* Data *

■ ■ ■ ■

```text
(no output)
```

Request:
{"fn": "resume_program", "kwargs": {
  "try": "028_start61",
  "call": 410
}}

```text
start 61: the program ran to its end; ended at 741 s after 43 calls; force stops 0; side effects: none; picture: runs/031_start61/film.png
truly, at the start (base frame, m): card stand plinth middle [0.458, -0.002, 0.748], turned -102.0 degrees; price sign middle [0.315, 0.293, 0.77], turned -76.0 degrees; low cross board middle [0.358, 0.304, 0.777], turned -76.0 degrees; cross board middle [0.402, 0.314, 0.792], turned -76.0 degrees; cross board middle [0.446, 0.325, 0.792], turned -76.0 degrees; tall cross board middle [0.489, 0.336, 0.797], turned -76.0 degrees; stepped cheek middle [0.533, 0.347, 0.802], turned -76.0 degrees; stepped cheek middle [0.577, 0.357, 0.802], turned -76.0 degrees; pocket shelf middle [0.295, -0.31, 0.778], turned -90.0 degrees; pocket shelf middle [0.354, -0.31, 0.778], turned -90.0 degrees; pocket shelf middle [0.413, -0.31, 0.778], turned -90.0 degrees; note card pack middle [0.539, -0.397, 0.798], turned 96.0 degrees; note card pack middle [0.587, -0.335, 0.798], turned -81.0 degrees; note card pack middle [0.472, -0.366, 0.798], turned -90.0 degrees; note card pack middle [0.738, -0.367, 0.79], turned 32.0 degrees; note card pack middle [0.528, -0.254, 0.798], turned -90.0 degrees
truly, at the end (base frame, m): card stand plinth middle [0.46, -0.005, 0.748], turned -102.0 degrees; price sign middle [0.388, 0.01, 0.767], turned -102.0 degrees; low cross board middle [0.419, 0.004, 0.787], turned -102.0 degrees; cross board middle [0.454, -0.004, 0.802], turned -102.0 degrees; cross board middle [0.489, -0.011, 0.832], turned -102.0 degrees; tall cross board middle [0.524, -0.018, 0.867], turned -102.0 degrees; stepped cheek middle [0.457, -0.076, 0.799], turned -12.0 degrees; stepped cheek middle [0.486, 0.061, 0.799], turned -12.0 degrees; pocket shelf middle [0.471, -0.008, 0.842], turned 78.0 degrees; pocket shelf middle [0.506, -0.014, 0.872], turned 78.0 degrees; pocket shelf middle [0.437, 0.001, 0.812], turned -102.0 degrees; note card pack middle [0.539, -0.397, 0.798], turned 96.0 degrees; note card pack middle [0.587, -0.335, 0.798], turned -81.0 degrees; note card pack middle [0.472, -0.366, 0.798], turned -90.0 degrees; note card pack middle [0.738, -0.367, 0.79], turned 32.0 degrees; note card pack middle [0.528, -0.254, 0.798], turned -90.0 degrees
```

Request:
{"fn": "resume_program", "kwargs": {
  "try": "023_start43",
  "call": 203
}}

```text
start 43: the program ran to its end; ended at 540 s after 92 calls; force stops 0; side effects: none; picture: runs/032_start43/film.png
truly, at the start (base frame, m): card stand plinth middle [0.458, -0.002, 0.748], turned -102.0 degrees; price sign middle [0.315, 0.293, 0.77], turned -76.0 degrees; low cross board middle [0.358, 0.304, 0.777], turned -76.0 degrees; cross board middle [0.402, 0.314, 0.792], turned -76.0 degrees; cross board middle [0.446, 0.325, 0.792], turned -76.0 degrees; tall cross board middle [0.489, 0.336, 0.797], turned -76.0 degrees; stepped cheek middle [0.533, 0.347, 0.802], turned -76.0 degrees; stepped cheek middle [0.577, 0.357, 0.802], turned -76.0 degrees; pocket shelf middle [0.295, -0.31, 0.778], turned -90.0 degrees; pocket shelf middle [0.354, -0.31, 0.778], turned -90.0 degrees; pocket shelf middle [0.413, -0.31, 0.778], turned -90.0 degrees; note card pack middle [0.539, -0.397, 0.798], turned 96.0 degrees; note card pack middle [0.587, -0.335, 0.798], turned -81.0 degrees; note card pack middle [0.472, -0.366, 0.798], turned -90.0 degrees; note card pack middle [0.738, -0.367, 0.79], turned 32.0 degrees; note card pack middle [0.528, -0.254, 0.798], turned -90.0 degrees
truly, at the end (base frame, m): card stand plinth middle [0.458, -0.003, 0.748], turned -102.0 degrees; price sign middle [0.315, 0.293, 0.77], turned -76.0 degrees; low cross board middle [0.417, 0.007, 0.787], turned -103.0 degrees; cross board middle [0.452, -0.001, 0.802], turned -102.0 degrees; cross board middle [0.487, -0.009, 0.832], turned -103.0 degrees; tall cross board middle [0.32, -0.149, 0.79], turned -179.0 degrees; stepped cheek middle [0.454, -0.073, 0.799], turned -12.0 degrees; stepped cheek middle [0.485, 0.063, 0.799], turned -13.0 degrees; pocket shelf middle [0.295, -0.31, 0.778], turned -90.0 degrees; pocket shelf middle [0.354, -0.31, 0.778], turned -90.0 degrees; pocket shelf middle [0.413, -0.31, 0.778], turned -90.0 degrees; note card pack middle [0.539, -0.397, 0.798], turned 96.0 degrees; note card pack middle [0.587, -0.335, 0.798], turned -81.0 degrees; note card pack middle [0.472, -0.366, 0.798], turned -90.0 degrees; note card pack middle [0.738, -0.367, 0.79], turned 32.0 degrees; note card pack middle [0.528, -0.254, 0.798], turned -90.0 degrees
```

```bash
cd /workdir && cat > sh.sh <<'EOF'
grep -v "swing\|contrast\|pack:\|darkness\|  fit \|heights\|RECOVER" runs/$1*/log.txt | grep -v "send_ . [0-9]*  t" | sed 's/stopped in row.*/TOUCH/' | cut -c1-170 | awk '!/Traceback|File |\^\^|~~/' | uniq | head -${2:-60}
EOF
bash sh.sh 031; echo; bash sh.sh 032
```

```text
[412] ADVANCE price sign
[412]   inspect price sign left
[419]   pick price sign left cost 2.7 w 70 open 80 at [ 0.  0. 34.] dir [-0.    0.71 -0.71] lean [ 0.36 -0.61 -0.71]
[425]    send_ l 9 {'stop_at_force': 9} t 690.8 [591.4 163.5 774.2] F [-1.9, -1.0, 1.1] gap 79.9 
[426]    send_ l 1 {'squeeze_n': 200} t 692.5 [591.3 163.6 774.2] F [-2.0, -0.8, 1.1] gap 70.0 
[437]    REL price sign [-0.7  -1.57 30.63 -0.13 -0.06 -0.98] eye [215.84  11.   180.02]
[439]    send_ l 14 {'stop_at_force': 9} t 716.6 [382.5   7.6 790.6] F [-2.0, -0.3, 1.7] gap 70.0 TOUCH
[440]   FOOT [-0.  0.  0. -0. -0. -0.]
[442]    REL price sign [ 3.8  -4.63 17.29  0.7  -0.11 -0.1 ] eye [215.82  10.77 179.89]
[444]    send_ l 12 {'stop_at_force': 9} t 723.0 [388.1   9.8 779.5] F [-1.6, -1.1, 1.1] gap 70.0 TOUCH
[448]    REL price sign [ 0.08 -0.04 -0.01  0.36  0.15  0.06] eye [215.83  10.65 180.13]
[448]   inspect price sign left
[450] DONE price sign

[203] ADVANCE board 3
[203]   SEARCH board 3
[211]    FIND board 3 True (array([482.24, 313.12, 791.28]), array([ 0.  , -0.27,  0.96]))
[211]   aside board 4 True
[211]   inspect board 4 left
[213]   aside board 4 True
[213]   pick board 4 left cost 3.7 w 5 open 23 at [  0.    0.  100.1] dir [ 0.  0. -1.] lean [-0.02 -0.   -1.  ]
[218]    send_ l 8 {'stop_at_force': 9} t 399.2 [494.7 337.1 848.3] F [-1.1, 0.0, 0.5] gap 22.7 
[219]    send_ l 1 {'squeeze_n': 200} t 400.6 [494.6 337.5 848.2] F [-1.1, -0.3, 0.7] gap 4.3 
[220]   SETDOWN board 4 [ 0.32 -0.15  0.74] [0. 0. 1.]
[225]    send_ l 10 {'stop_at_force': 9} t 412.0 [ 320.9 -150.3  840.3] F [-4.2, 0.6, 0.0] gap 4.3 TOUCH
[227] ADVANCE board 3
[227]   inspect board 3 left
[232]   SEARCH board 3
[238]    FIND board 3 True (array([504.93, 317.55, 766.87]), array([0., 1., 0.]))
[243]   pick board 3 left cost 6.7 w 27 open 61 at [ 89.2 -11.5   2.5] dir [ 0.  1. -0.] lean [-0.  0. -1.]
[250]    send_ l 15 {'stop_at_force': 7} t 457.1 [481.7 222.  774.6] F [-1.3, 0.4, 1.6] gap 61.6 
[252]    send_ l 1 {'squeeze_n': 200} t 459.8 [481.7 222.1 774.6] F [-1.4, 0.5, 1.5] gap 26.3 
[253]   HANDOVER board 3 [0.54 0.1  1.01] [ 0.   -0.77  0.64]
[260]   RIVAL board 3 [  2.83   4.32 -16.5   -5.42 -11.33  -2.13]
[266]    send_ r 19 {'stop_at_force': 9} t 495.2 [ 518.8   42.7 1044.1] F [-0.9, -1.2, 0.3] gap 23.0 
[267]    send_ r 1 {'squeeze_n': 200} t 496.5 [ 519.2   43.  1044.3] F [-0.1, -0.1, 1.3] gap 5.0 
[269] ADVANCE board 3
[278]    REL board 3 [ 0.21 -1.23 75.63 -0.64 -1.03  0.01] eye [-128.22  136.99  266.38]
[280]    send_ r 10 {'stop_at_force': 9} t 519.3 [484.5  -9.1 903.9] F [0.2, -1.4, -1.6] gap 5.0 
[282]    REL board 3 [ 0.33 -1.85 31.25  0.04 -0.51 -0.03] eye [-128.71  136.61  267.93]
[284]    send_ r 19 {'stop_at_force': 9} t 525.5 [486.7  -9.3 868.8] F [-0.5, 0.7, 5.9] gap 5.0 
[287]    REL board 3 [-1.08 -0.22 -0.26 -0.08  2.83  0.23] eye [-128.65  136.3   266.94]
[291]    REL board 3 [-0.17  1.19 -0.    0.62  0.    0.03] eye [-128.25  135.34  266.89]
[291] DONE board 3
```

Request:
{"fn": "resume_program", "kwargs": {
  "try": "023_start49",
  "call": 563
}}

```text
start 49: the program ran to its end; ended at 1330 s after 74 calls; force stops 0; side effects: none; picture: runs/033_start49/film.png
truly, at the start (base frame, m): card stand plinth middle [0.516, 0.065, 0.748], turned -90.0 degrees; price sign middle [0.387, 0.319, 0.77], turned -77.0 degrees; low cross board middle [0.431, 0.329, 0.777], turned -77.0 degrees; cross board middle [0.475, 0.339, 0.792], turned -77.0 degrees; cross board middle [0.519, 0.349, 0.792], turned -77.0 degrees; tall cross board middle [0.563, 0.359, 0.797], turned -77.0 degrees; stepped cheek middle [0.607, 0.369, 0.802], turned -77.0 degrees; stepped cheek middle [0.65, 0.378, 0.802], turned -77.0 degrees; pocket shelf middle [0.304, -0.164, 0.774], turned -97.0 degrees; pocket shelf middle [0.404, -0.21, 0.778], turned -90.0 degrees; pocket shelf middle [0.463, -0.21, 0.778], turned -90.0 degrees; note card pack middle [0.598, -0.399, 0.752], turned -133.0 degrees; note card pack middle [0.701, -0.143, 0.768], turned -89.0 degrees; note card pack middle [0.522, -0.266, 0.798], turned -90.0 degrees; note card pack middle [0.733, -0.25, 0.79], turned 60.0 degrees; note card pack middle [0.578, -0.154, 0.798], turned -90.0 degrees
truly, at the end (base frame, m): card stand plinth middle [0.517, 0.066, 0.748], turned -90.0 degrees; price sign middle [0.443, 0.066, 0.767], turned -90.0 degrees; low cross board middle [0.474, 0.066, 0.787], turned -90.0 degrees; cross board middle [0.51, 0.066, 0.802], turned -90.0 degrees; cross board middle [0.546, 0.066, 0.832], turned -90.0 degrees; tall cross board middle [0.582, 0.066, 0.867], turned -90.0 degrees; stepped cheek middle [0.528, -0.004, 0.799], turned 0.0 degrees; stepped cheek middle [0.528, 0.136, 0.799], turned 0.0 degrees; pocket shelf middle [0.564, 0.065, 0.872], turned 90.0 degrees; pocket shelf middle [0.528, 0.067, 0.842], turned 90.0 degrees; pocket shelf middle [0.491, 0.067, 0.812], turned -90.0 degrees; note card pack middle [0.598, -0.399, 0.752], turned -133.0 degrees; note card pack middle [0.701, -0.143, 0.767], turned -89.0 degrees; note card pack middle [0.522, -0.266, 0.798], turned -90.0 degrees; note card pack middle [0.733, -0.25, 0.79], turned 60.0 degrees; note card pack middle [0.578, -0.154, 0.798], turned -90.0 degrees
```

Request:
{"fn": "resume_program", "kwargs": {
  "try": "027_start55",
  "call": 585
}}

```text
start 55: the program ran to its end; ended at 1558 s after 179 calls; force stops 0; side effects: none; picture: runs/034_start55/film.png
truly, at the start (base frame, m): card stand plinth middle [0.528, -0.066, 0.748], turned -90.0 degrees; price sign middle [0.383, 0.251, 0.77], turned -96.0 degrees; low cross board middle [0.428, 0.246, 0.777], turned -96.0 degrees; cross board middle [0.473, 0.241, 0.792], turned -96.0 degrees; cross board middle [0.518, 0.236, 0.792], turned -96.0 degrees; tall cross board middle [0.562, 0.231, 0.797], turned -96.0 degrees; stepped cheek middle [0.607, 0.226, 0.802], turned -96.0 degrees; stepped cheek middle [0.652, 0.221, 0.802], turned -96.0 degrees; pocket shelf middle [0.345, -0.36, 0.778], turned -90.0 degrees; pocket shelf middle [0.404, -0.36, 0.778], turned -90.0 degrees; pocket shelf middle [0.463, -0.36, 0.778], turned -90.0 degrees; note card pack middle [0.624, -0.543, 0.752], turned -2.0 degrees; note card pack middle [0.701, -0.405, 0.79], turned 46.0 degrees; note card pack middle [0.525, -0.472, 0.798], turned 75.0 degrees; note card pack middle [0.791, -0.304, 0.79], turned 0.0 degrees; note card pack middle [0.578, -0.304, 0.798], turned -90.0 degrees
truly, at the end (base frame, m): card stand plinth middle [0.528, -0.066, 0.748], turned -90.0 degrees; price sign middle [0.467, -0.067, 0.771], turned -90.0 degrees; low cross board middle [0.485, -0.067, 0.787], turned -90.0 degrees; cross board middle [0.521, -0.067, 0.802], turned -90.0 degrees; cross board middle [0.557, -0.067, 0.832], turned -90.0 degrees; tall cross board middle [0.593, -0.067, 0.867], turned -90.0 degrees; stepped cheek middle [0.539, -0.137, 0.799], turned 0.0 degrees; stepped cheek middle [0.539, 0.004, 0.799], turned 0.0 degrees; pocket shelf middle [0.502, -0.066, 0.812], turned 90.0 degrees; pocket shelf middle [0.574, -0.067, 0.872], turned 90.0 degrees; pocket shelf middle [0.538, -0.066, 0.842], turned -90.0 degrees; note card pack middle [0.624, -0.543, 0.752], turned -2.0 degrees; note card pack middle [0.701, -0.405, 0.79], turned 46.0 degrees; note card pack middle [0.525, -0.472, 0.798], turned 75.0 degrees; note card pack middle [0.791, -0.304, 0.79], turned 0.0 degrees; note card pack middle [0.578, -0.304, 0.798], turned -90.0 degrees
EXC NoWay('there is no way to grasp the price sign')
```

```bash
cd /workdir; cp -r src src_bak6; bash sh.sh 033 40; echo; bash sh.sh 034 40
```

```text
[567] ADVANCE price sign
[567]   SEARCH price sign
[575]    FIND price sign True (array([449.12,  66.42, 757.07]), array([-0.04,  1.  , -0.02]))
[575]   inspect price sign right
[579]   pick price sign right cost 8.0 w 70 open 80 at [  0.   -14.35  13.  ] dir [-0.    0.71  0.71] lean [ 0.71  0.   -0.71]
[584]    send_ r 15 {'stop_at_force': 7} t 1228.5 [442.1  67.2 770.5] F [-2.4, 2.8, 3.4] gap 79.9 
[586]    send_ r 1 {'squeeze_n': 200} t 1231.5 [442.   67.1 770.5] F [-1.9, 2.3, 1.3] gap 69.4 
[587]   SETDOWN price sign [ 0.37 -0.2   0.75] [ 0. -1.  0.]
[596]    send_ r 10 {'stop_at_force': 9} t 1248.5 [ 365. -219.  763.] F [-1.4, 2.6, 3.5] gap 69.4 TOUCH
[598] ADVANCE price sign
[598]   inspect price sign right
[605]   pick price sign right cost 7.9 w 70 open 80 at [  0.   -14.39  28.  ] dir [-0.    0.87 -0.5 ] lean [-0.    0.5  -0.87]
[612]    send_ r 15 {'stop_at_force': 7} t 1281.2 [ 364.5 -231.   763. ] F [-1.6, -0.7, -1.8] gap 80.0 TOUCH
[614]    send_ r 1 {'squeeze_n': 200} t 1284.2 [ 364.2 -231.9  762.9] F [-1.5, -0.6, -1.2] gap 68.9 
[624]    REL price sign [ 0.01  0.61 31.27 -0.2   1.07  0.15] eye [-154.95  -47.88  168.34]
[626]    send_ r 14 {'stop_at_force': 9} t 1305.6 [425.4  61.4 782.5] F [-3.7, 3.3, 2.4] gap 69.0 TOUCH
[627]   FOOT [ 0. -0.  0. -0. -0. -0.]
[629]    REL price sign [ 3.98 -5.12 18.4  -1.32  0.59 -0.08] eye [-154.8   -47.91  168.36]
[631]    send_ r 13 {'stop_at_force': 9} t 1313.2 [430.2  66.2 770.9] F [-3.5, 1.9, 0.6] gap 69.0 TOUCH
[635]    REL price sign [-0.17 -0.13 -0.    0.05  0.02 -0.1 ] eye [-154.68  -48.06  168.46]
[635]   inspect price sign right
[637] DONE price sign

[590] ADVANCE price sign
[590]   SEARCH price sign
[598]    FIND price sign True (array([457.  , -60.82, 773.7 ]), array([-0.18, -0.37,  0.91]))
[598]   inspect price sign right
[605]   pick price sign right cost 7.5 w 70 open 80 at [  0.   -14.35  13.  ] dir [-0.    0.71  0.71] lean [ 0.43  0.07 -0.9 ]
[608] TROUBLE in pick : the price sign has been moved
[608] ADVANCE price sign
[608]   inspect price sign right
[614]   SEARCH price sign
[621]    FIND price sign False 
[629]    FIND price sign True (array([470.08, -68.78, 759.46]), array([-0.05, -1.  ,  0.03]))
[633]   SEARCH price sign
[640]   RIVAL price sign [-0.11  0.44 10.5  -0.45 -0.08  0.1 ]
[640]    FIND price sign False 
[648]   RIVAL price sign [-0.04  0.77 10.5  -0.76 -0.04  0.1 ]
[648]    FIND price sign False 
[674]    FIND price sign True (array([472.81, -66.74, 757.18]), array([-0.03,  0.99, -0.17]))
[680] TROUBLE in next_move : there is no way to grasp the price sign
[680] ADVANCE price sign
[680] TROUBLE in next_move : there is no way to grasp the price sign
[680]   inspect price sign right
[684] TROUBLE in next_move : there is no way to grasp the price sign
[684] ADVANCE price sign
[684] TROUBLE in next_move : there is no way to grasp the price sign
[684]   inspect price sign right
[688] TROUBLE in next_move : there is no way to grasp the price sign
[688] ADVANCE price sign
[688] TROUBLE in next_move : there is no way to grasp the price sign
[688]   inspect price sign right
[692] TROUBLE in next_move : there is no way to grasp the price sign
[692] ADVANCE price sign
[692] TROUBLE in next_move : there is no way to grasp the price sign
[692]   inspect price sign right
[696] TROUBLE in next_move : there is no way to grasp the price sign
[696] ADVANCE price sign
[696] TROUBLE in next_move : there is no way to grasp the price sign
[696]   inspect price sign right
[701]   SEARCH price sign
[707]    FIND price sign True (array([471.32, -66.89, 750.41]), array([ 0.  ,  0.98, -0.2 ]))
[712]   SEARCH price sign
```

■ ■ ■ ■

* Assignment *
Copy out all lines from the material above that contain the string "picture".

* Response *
start 61: the program ran to its end; ended at 741 s after 43 calls; force stops 0; side effects: none; picture: runs/031_start61/film.png
start 43: the program ran to its end; ended at 540 s after 92 calls; force stops 0; side effects: none; picture: runs/032_start43/film.png
start 49: the program ran to its end; ended at 1330 s after 74 calls; force stops 0; side effects: none; picture: runs/033_start49/film.png
start 55: the program ran to its end; ended at 1558 s after 179 calls; force stops 0; side effects: none; picture: runs/034_start55/film.png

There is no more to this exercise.